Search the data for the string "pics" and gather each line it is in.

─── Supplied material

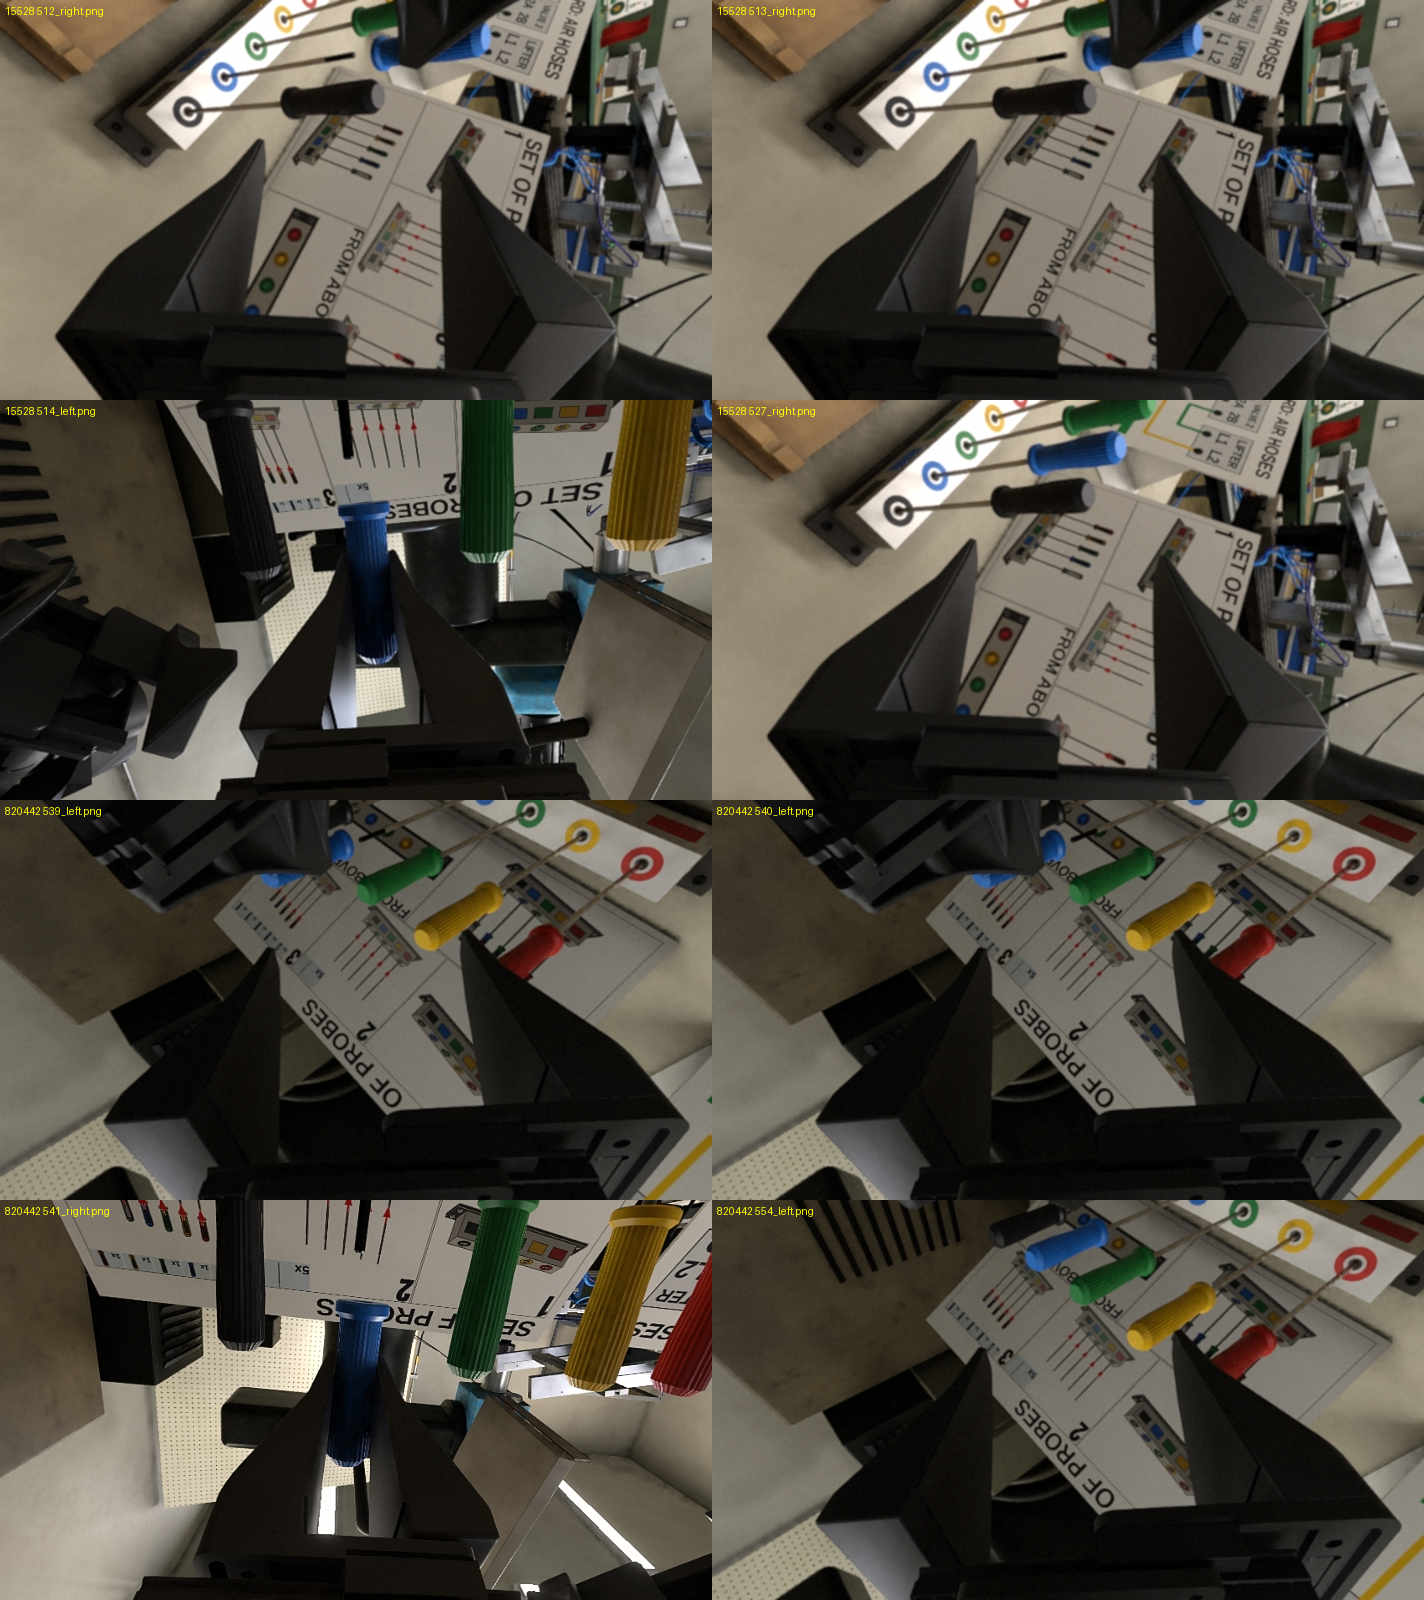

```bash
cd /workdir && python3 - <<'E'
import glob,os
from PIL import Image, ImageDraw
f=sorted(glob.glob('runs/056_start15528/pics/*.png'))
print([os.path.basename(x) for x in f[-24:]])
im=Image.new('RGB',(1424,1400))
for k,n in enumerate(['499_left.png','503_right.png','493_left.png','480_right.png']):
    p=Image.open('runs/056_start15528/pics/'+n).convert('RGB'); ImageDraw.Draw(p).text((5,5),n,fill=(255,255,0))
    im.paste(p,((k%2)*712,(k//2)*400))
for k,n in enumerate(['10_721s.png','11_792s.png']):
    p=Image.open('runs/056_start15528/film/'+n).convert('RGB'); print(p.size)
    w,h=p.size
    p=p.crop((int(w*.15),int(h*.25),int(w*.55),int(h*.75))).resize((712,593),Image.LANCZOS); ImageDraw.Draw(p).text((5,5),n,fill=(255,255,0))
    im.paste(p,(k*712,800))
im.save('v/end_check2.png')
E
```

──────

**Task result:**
f=sorted(glob.glob('runs/056_start15528/pics/*.png'))
    p=Image.open('runs/056_start15528/pics/'+n).convert('RGB'); ImageDraw.Draw(p).text((5,5),n,fill=(255,255,0))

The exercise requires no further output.